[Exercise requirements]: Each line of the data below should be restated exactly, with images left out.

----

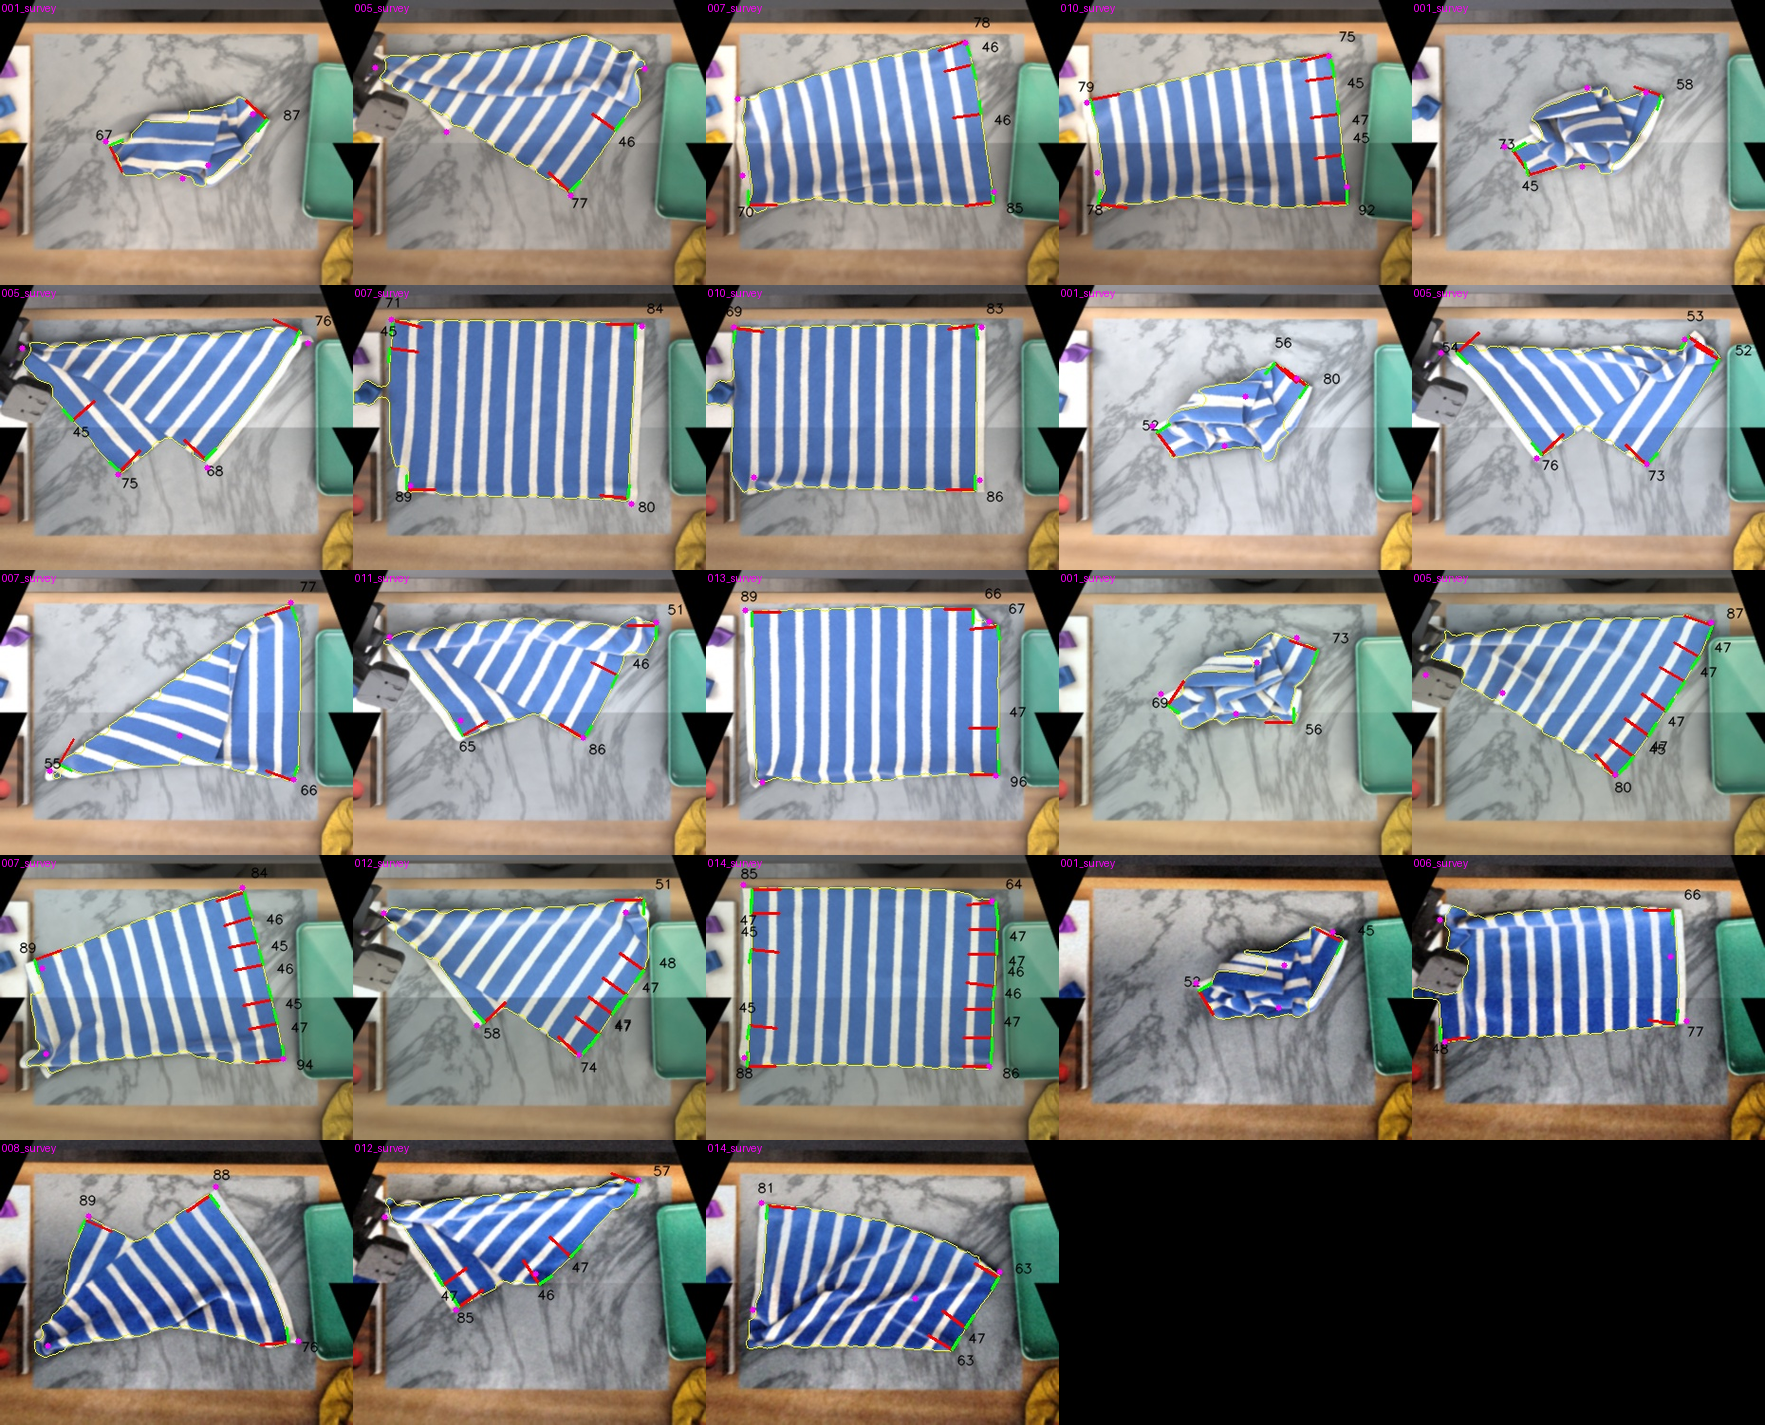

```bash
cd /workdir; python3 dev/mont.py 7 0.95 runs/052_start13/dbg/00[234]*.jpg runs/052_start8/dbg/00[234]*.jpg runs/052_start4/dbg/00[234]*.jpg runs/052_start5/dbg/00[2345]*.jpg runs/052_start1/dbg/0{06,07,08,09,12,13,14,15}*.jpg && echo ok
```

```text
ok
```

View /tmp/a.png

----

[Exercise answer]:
```bash
cd /workdir; python3 dev/mont.py 7 0.95 runs/052_start13/dbg/00[234]*.jpg runs/052_start8/dbg/00[234]*.jpg runs/052_start4/dbg/00[234]*.jpg runs/052_start5/dbg/00[2345]*.jpg runs/052_start1/dbg/0{06,07,08,09,12,13,14,15}*.jpg && echo ok
```

```text
ok
```

View /tmp/a.png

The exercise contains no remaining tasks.